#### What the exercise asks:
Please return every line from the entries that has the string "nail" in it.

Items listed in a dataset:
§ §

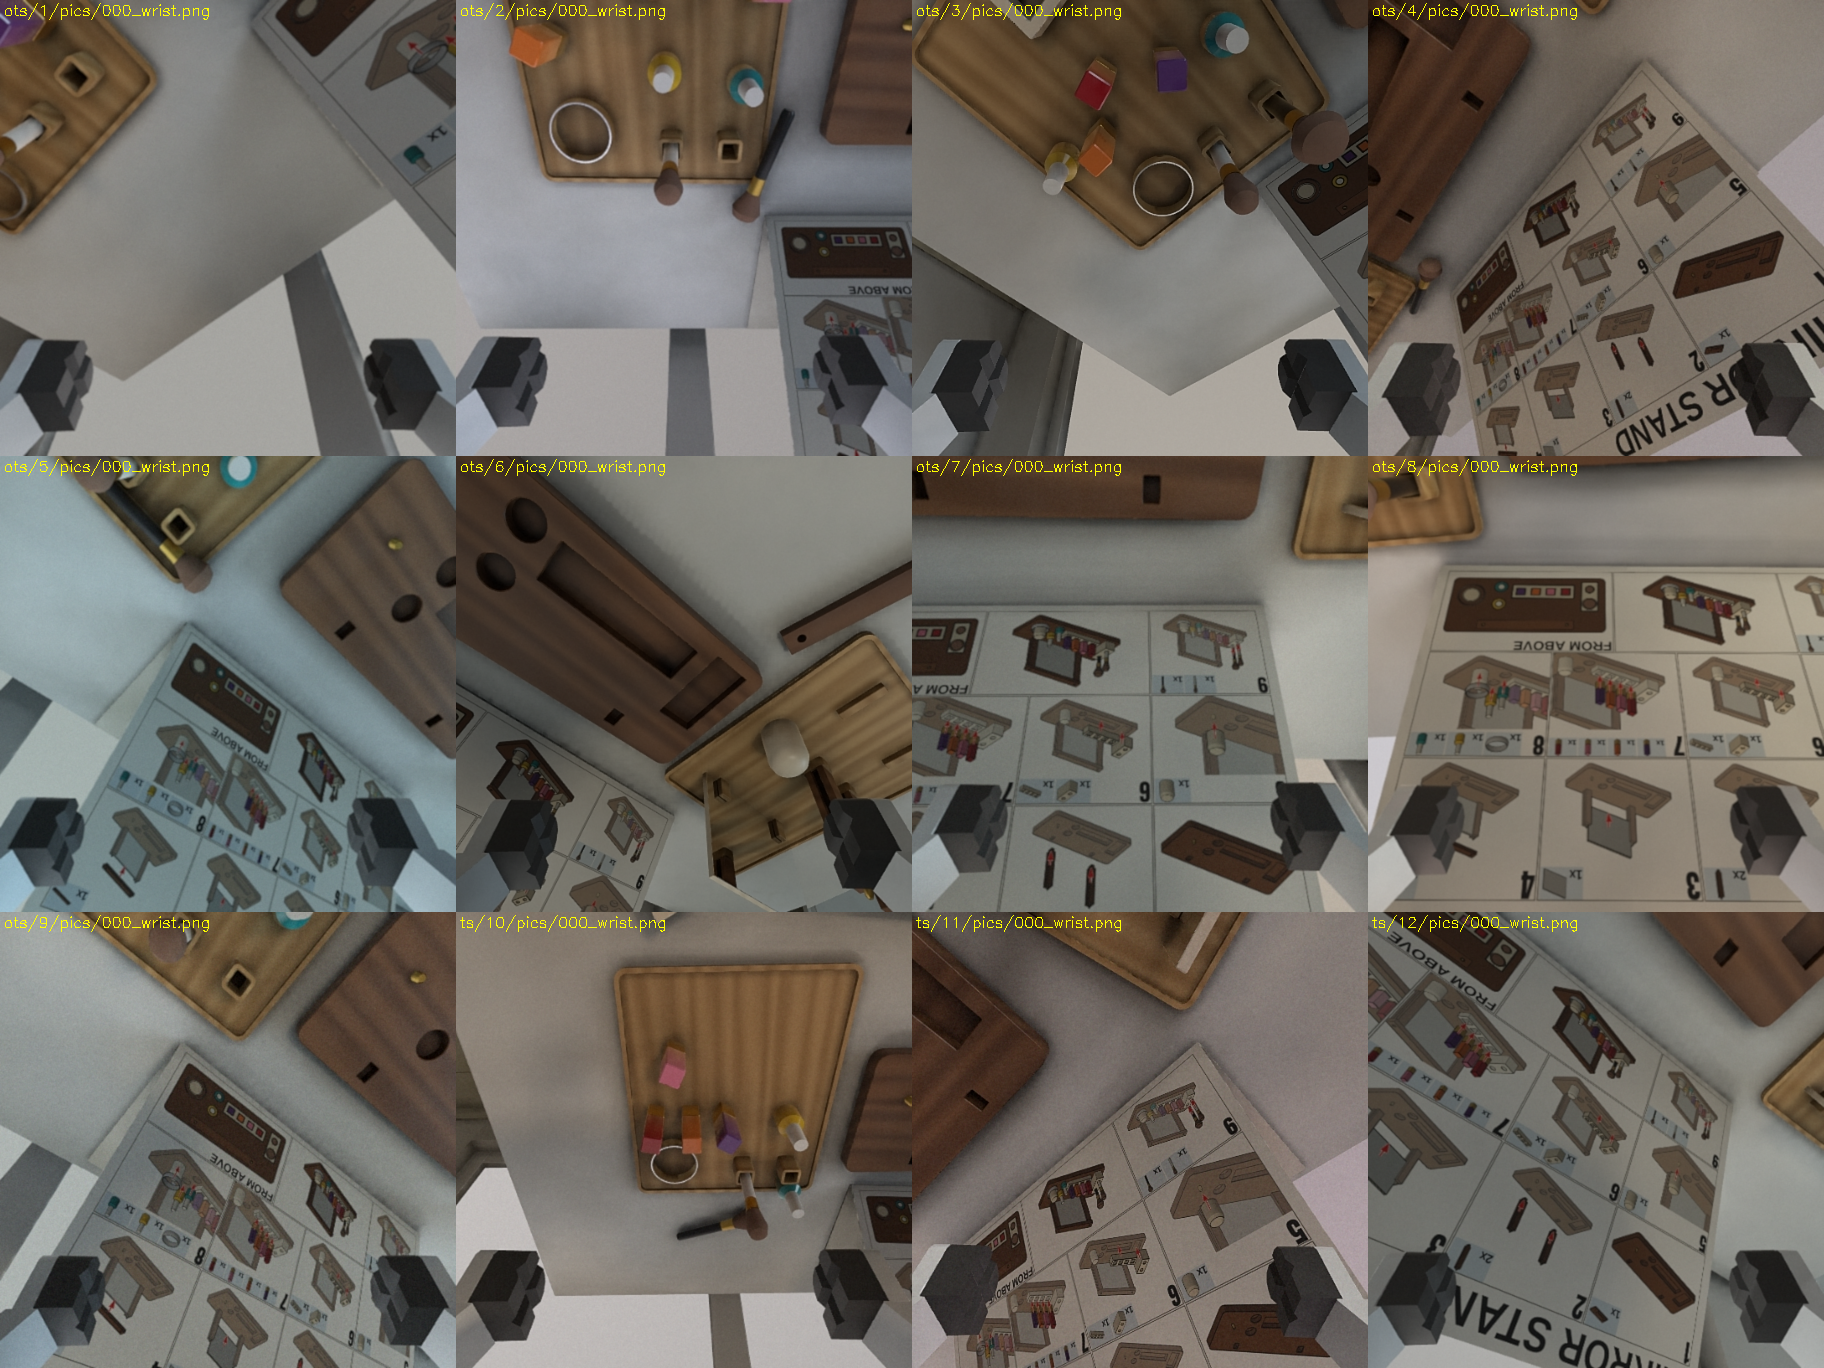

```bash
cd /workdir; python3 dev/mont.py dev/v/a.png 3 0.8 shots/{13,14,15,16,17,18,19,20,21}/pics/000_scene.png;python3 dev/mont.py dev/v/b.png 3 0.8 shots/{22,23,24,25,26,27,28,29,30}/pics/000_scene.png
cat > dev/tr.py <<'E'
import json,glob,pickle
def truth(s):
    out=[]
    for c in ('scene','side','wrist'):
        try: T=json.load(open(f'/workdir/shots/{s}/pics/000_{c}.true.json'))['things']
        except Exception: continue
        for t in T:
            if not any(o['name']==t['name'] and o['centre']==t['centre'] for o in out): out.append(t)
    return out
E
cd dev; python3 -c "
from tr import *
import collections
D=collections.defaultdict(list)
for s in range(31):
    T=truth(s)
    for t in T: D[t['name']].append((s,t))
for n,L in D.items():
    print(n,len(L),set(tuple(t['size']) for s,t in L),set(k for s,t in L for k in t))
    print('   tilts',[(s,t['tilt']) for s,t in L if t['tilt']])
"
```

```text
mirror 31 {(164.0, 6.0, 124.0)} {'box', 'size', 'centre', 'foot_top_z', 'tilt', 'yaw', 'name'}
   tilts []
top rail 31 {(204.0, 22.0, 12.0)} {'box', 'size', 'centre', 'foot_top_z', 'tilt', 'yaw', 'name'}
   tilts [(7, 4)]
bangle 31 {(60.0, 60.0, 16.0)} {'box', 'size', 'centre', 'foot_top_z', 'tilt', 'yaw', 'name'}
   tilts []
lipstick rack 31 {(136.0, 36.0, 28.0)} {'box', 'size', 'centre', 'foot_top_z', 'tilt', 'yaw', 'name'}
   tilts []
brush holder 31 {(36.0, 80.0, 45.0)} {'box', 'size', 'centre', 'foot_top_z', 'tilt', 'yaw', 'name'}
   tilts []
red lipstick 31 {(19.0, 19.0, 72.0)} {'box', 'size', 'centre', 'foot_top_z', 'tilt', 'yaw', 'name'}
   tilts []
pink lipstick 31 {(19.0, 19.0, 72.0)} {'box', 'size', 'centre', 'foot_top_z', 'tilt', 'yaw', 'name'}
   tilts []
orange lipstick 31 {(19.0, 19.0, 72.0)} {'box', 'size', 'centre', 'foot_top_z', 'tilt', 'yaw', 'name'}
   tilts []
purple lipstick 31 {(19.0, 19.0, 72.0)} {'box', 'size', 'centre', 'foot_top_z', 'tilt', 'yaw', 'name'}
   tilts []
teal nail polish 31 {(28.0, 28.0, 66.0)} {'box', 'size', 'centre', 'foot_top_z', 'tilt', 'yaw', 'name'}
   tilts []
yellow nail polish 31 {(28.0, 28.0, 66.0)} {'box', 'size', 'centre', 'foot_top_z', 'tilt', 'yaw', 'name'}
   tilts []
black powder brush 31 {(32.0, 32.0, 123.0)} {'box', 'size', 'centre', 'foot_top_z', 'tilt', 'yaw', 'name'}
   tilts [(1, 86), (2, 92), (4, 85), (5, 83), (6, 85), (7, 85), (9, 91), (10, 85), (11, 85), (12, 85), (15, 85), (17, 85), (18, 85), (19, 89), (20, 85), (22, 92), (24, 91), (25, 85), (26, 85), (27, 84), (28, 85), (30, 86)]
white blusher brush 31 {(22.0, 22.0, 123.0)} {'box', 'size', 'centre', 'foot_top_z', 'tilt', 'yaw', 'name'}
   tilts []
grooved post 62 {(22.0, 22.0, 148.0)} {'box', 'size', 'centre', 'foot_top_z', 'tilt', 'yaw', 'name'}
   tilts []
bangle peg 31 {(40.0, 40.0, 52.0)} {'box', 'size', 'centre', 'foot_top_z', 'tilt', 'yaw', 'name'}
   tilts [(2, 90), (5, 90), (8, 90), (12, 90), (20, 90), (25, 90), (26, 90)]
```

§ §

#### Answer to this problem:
teal nail polish 31 {(28.0, 28.0, 66.0)} {'box', 'size', 'centre', 'foot_top_z', 'tilt', 'yaw', 'name'}
yellow nail polish 31 {(28.0, 28.0, 66.0)} {'box', 'size', 'centre', 'foot_top_z', 'tilt', 'yaw', 'name'}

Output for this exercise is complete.